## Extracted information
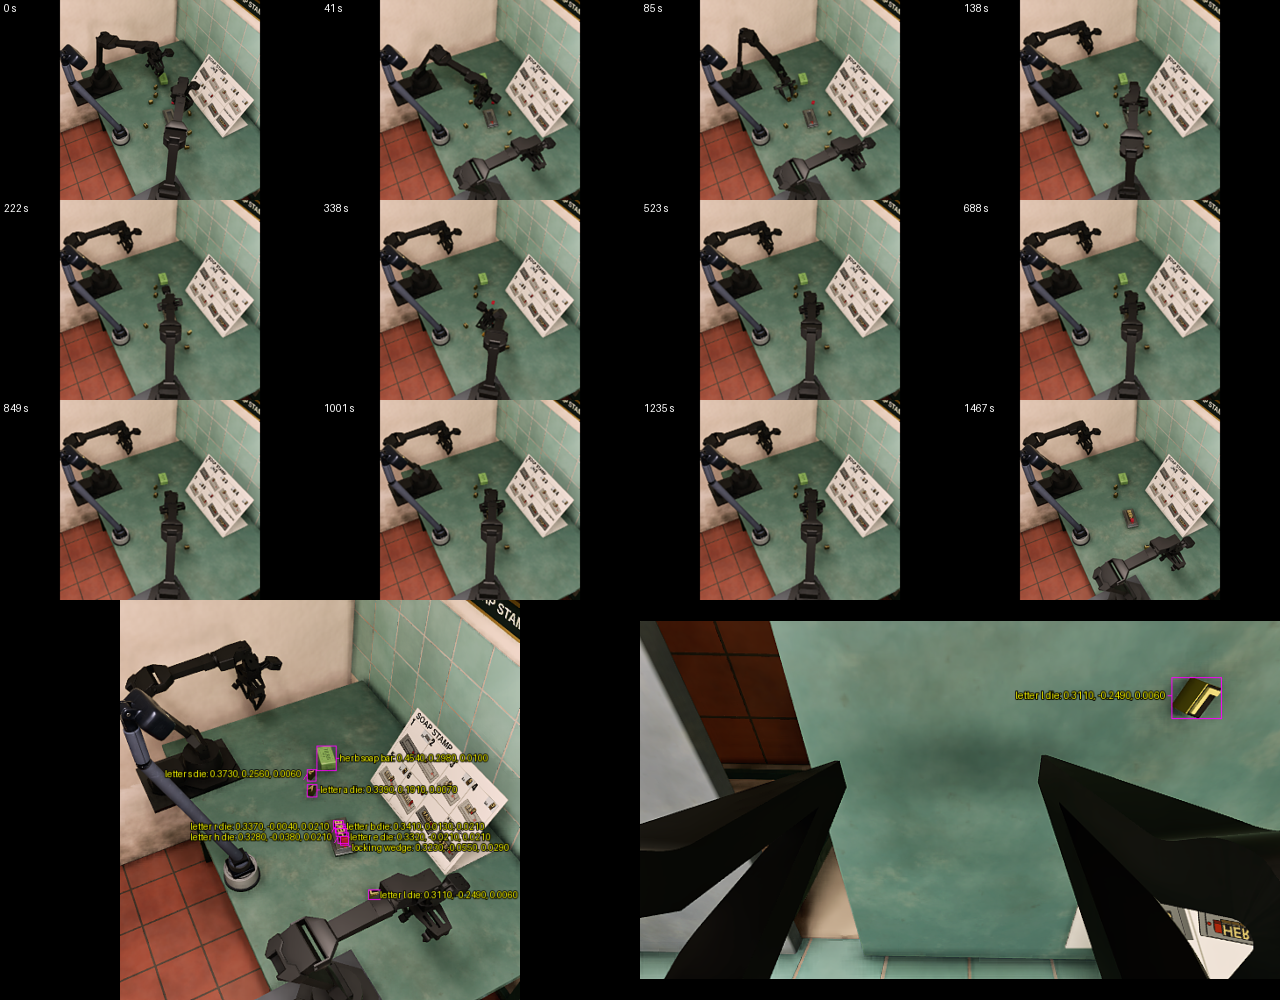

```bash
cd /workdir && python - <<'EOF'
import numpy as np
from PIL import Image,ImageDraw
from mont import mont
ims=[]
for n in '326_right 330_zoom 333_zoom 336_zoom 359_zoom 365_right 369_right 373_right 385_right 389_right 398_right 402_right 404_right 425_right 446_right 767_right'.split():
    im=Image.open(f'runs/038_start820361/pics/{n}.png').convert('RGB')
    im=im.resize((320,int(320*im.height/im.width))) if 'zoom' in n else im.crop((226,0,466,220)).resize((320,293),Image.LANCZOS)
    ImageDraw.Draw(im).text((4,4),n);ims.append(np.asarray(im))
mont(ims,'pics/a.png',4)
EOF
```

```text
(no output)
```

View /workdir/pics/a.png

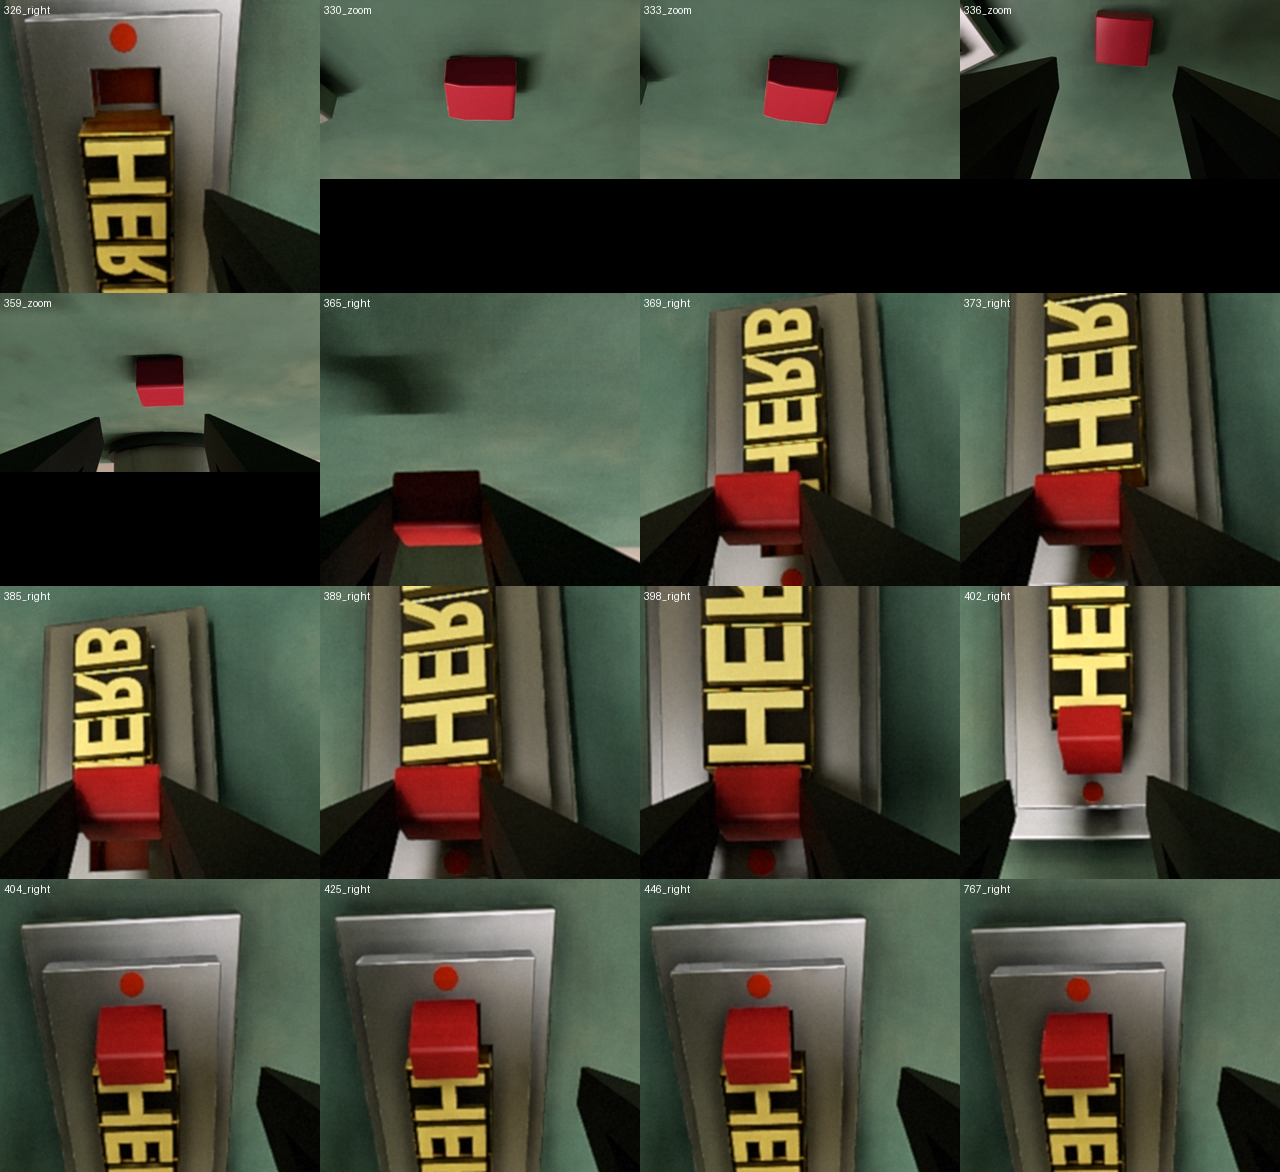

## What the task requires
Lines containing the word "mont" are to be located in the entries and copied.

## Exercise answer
from mont import mont
mont(ims,'pics/a.png',4)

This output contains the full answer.